Вы – человек традиций?
В чем-то, но не во всем. Если моя внучка только в шесть лет узнала, что она армянка, какие уж тут традиции.
Чего вы боитесь, что может нарушить ваш покой, ваш мир?
Только одно: уход близких людей. Перед жизнью вряд ли я спасую, я прожил эту жизнь как человек сильный, хотя не могу таким себя назвать. А вот уход близких очень тяжело переживал всегда. И боюсь только этого, больше ничего. У меня любимая работ, хорошая семья, верная жена. У меня все хорошо. То, что у меня денег нет, – это не трагедия. Это тоже хорошо. Но если что-то с кем-то из них случается… заболела внучка – я самый несчастный, выздоровела – я самый счастливый.
Вам бывает стыдно за поступки окружающих?
Очень часто, особенно сейчас. Люди стали холоднее, жестче, отсюда и их поступки. В советские времена это меньше удручало. Этот американский вопрос – если вы такой умный, что же вы такой бедный? Мне хочется всегда ответить: именно потому, что такой умный. А теперь этот вопрос всюду у нас задается. Раньше интеллигентам этот вопрос никто не задавал. Интеллигент – сторож или кочегар – воспринимался как интеллигент. А сейчас как неудачник.
А что отличает интеллигента?
Прежде всего сердечность. Можно быть образованным, эрудитом и бессердечным человеком. И можно быть рабочим, крестьянином и быть сердечным – интеллигентным человеком. Ведь цель образования была именно такой. Чем культурней человек, тем он и добрее. Тем он красивее. Если не так – какой же он интеллигент? Просто напичканный знаниями человек. Пойди в библиотеку, почитай – разве от этого появится сразу уважение к себе? А сделай что-нибудь доброе – для этого требуется усилие оторвать от себя.
О чем вы думаете, чего вы хотите, что, как вам кажется, должно еще случиться с вами в этой жизни?
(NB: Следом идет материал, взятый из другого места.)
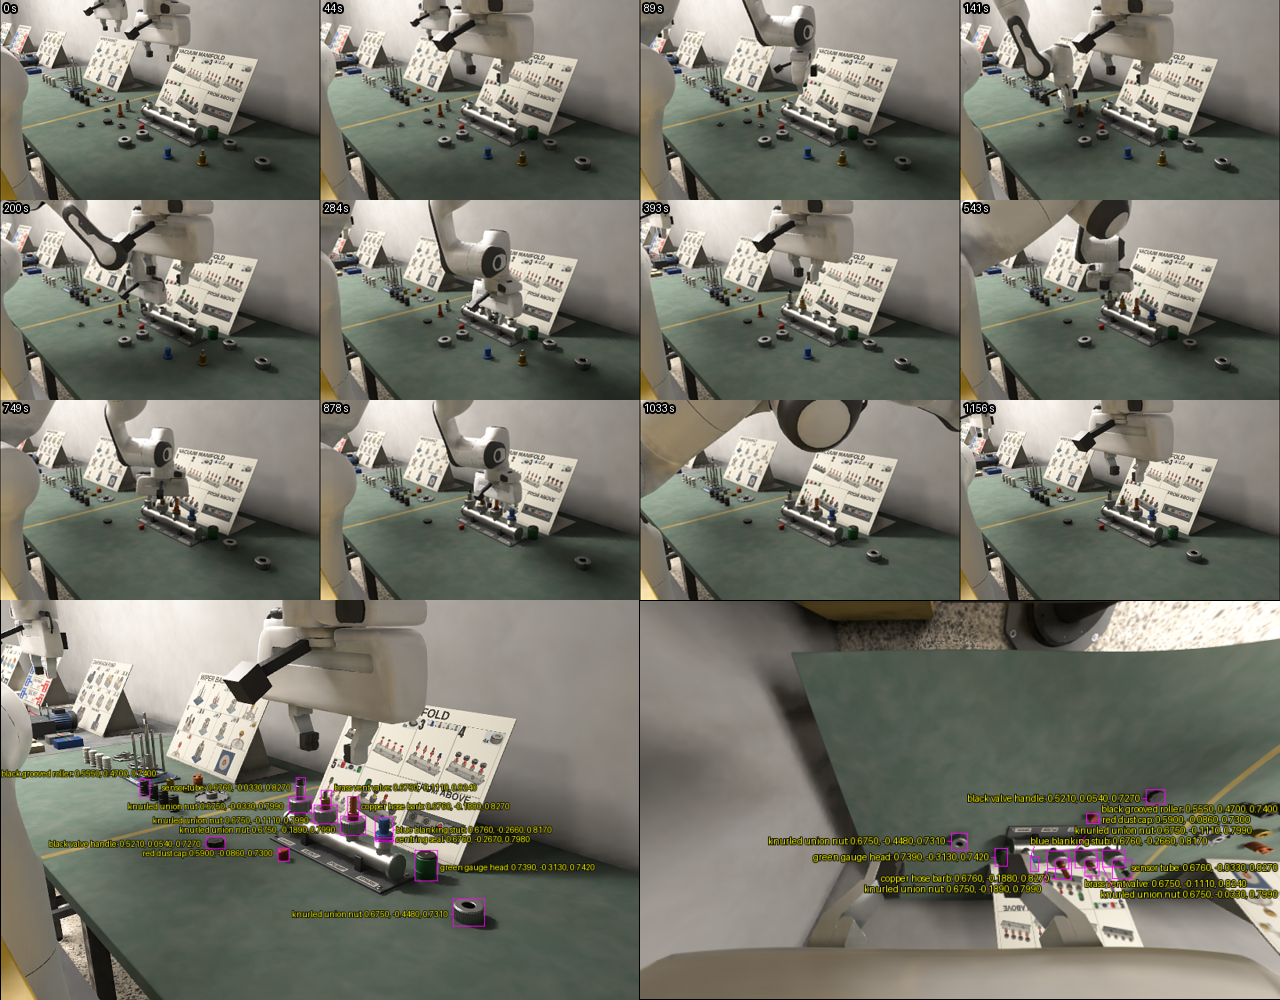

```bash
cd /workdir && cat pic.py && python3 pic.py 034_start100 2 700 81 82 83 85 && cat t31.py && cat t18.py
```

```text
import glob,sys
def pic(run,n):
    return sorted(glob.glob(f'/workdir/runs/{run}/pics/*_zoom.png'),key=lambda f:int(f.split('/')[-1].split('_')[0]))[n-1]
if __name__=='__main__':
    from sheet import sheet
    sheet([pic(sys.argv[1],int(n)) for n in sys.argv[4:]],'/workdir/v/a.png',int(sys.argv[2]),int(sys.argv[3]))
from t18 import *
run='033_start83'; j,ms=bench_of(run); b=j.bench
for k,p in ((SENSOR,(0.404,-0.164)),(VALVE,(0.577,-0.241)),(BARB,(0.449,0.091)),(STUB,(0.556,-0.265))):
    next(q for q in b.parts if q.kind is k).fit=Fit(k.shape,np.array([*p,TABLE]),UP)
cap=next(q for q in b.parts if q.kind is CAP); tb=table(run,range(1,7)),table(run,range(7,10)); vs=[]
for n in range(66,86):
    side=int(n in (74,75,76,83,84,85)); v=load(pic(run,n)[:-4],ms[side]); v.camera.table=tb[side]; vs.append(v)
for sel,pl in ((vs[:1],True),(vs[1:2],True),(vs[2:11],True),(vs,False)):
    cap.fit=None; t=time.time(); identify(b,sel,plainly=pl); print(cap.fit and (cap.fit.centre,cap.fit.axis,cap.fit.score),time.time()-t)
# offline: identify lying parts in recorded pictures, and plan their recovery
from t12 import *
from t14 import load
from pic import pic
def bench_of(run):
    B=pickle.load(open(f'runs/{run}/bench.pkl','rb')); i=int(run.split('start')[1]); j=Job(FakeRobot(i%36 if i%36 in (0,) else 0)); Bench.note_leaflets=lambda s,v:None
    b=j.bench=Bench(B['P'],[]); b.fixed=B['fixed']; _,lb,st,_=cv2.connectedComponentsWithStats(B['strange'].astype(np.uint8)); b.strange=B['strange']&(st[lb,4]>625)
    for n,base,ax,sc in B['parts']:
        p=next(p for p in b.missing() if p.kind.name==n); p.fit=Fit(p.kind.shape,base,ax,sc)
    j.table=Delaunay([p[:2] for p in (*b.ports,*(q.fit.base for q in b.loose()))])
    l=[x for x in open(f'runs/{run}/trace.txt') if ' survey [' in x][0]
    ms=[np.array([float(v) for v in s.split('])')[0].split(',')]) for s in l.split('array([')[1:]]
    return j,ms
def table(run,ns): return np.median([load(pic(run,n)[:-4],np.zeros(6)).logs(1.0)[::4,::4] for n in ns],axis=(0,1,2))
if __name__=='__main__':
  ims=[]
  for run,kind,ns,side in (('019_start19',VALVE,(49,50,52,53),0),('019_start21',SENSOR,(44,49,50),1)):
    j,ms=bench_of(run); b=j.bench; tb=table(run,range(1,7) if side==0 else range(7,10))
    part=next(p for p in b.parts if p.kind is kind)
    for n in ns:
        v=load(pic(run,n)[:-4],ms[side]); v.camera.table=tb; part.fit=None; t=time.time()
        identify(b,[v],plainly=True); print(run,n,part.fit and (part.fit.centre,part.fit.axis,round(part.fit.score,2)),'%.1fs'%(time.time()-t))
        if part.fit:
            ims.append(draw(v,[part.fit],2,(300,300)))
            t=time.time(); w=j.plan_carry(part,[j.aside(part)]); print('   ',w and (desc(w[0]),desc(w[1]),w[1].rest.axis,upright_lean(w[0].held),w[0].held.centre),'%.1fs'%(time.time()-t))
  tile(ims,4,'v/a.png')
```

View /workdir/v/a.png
Хотелось бы, чтобы случилось хорошее что-нибудь. Но вот уже хорошее случилось: 60-летие, выставка, сын огромный подарок мне сделал, это большие деньги – все это провернуть! А он сейчас хочет новый цех организовать, и это никак не в помощь, я понимаю. Тем не менее, он посчитал, что сделать это важнее, чем все остальное. Что бы я хотел – я бы хотел внука. Это было бы большой радостью. Не получилось у меня дочки, получился сын, но это на благо, и когда пришла невестка к нам, мы ей как дочке обрадовались. А она подарила нам свою дочку, и эта радость до сих пор продолжается. А я хочу, чтобы фамилия продолжалась, ведь наша фамилия княжеского происхождения. Думаю, фамилия Арутюньян продолжится и в моих потомках. Так что я очень хотел бы внука.